At this point, Burns said he cannot see how Putin can stand up a puppet regime in the face of massive opposition from the Ukrainian people, warning there is an “ugly next few weeks” ahead.

Defense Intelligence Agency Director Lt. Gen. Scott Berrier estimated that 2,000 to 4,000 Russian soldiers have died in the less than two weeks since the invasion began, a number that far exceeds what the Russian government has acknowledged. For context, the United States suffered more than 7,000 military deaths over two decades in Iraq and Afghanistan.

Berrier said Russia appears to be attempting to cut off food and water to Kyiv as a strategy.

“It will become somewhat desperate in I would say 10 days to two weeks,” he said.
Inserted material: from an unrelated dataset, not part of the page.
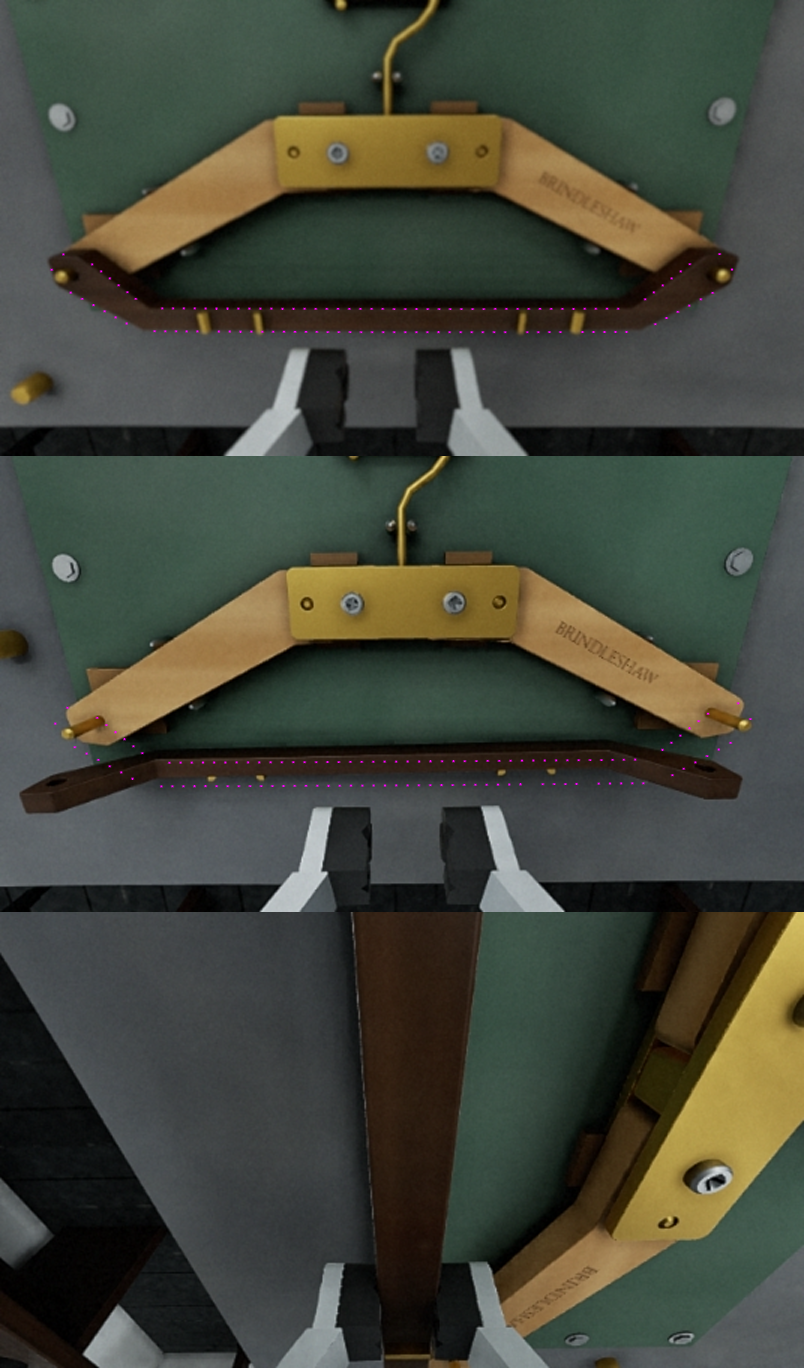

Intelligence Committee Chairman Rep. Adam Schiff (D-Burbank) told reporters after the hearing that as Putin doubles down on Ukraine, it remains difficult to see how the conflict ends.
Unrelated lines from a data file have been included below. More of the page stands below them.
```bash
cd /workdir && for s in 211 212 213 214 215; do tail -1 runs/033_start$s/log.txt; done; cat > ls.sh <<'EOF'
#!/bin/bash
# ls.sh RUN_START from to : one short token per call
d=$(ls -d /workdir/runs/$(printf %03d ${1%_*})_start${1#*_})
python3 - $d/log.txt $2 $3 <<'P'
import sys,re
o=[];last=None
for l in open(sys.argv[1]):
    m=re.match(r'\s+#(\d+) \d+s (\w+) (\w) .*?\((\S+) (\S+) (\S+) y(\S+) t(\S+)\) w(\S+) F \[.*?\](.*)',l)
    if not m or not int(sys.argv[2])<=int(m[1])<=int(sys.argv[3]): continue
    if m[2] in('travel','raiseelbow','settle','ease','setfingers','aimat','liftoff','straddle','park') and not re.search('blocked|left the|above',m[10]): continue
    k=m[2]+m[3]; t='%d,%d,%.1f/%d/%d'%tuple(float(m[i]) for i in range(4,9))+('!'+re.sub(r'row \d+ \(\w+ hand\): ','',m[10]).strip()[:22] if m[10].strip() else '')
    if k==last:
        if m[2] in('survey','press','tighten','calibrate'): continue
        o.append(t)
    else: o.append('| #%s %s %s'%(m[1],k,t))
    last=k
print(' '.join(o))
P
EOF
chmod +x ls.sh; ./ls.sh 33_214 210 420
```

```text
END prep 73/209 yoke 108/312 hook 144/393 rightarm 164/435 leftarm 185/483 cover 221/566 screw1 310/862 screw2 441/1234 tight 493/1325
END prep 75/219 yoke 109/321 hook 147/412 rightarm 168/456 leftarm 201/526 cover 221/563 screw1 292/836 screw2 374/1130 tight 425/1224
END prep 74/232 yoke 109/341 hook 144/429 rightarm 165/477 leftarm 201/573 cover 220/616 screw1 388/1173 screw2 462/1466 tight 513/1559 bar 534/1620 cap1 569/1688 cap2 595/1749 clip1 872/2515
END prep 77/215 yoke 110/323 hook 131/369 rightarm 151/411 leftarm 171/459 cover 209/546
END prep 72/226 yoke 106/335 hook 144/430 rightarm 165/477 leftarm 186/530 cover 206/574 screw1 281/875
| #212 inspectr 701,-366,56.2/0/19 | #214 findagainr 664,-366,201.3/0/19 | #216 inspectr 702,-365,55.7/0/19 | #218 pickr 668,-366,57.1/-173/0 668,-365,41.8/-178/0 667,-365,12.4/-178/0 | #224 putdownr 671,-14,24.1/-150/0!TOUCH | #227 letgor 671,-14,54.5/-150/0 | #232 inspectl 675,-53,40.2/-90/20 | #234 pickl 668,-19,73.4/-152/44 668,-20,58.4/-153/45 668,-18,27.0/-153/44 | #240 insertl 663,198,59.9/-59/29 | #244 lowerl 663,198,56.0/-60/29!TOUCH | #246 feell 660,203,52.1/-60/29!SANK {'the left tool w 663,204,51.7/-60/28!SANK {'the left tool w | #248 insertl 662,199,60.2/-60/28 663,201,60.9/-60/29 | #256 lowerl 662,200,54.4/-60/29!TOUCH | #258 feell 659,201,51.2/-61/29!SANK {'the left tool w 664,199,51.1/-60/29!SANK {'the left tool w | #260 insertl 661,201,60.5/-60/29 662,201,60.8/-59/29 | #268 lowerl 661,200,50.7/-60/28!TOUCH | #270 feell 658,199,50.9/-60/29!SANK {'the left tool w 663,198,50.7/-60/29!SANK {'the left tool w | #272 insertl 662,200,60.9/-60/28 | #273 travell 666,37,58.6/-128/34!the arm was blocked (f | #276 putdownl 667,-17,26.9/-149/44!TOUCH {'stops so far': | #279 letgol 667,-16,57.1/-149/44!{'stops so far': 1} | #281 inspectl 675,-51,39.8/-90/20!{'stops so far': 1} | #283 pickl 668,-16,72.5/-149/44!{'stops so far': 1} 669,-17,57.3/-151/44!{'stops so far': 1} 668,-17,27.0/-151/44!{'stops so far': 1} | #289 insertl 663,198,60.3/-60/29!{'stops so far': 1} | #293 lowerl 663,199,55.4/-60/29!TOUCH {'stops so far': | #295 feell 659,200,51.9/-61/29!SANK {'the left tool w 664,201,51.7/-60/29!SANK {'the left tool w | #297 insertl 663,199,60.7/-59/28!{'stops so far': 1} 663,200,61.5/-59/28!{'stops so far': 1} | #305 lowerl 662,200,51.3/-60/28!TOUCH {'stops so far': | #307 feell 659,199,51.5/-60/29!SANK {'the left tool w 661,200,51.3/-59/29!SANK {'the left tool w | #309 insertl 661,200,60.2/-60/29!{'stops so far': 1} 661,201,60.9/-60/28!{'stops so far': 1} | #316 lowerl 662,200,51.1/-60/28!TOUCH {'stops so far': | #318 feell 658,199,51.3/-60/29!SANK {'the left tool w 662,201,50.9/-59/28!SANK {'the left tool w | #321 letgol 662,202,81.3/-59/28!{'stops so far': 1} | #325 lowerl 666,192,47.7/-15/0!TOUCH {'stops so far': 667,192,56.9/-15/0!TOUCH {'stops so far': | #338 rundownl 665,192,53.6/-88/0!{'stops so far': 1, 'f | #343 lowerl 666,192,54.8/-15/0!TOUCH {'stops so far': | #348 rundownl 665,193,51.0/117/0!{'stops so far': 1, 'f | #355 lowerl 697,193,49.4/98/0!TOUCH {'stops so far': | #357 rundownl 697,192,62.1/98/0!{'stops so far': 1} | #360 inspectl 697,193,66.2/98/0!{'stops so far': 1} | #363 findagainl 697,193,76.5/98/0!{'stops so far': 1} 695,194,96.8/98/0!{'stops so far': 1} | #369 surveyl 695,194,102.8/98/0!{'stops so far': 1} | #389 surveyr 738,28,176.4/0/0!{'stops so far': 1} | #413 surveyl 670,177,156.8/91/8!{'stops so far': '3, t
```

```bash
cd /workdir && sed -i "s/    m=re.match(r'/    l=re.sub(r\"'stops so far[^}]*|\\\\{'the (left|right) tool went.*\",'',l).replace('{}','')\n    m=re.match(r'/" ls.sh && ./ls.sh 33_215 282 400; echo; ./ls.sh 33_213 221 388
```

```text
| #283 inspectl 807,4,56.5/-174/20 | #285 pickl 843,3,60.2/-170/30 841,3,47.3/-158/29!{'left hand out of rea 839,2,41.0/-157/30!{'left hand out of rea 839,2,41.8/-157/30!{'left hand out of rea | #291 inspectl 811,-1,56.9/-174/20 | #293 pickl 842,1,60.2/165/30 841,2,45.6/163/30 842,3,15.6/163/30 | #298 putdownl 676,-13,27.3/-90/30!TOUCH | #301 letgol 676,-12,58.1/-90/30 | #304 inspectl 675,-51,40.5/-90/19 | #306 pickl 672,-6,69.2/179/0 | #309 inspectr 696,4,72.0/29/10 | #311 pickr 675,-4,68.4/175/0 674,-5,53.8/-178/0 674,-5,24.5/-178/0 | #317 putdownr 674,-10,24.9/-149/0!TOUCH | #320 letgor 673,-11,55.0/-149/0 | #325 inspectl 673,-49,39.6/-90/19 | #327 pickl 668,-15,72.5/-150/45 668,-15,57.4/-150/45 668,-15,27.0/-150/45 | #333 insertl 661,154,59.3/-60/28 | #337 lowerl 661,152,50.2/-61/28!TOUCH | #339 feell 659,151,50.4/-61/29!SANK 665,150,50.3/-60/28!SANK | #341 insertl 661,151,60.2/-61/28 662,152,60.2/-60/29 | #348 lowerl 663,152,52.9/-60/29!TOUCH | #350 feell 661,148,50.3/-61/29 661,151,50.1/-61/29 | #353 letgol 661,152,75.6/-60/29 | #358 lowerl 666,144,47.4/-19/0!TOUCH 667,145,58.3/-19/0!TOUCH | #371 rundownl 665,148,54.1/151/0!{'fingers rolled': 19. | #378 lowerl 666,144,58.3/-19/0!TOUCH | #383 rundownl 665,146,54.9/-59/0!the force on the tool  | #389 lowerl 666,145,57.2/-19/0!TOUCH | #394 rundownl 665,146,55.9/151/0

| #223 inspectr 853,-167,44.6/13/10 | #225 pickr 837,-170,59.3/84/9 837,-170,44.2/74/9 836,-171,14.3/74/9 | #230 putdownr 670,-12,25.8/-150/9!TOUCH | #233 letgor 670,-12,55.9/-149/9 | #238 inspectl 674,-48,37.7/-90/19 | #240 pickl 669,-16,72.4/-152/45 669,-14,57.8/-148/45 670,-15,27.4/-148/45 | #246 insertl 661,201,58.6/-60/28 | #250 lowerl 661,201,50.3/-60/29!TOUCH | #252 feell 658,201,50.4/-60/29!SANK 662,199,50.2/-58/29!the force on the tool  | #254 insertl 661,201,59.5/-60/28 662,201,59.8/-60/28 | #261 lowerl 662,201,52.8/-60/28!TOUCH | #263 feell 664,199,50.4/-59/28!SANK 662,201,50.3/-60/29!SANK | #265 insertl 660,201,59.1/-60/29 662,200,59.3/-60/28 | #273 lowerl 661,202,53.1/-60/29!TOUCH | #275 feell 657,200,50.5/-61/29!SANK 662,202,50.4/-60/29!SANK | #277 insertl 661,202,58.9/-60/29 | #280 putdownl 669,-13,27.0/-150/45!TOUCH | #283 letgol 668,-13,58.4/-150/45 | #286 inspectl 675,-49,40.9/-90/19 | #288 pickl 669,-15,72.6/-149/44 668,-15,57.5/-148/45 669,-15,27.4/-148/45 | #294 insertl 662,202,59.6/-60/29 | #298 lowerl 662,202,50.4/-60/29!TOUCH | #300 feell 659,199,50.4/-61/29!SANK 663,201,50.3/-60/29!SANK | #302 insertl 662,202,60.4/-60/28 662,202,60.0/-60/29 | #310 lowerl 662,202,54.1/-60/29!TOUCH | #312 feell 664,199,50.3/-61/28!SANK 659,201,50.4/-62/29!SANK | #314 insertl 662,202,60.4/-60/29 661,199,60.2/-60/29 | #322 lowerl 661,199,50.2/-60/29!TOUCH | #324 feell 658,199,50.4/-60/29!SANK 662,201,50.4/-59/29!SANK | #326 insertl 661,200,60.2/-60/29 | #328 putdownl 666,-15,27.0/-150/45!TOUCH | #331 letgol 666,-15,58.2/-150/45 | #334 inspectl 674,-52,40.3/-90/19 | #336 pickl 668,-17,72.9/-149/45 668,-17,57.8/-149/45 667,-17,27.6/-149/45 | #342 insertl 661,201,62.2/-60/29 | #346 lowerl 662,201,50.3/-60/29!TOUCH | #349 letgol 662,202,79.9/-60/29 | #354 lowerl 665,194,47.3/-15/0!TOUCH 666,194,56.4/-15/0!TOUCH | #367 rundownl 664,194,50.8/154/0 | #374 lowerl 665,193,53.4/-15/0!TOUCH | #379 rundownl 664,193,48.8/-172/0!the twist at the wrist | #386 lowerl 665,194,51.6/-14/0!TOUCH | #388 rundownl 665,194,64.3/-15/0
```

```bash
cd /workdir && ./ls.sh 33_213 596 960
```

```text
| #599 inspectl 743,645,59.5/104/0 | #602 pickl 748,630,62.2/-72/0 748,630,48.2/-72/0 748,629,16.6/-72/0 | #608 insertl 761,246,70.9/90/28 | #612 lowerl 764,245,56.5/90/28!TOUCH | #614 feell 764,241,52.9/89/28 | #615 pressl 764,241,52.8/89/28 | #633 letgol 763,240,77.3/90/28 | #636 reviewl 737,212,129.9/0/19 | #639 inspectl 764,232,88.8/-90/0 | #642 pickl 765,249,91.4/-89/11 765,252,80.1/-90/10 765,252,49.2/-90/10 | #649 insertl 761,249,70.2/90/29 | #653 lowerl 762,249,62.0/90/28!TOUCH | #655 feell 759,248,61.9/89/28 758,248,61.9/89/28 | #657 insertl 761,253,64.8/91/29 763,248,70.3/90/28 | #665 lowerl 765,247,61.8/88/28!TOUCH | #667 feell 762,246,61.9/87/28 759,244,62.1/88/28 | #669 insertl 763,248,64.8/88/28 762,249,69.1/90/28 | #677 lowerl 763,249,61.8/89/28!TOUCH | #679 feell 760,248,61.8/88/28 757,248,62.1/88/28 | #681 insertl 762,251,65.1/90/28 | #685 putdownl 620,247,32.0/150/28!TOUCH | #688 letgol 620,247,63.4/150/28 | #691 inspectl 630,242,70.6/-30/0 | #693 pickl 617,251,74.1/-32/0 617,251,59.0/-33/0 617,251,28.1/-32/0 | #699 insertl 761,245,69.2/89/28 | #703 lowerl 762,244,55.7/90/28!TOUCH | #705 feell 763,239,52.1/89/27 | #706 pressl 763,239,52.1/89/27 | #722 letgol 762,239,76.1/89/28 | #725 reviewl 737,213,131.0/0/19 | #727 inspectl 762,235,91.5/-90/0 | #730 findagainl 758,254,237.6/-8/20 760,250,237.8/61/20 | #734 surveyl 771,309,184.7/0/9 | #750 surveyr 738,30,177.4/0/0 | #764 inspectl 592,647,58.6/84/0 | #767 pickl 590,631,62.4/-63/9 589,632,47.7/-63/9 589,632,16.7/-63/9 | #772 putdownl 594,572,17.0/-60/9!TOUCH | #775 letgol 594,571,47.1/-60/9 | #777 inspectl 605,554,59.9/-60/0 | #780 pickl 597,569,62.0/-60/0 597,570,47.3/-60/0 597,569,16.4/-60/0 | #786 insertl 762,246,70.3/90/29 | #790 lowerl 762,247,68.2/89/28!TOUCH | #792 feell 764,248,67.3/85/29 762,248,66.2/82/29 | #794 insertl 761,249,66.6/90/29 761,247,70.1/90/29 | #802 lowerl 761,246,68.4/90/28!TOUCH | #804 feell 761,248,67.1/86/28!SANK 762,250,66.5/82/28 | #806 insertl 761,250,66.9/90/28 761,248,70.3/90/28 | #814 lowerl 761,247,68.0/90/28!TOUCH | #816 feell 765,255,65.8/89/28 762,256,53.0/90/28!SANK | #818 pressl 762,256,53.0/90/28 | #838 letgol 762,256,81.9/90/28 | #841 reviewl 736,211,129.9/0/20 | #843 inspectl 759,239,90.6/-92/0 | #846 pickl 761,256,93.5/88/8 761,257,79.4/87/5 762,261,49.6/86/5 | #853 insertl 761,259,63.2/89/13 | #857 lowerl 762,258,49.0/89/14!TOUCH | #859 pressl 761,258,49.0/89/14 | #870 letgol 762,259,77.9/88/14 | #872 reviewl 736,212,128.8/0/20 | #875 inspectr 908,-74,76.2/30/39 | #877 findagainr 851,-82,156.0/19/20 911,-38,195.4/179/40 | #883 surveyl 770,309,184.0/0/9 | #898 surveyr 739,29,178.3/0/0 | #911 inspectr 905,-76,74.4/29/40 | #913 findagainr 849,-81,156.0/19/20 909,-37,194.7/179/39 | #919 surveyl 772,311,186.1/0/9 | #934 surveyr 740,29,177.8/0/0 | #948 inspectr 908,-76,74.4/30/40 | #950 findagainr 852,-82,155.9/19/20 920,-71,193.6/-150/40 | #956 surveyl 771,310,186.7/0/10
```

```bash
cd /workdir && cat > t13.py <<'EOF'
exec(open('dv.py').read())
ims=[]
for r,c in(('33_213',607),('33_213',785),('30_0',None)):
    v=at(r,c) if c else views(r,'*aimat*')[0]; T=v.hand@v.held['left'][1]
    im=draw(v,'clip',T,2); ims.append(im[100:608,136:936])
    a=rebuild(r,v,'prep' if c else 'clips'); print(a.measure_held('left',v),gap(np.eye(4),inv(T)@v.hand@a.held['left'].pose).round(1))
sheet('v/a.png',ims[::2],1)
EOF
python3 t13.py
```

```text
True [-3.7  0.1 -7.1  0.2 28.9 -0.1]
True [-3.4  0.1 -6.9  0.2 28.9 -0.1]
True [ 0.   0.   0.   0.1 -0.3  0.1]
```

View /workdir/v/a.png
“What’s the offramp? I think what we can do is just to continue to escalate the price that he and Russia have to pay for this,” Schiff said. “I think until he feels that his own regime is at risk, it’s hard to see him looking for an exit ramp.”

Congressional lawmakers are debating how much additional aid to send to Ukraine, and what additional economic measures to take against Russia, which is already seeing unprecedented sanctions on its financial systems, top leaders and businesses. On Tuesday, President Biden announced a ban on the import of Russian oil and energy products into the United States.

Senate Majority Leader Charles E. Schumer (D-N.Y.) has called for some $12 billion in aid, and urged passage this week, saying it “will provide both humanitarian and military assistance for Ukraine: funding for refugees, medical supplies, emergency food supplies, as well as funding to support weapons transfers into Ukraine, and help for our eastern flank NATO allies.”

House Speaker Nancy Pelosi (D-San Francisco) has said Congress is looking to pass $10 billion in emergency aid for Ukraine as part of a larger government funding measure. A vote could occur as soon as today.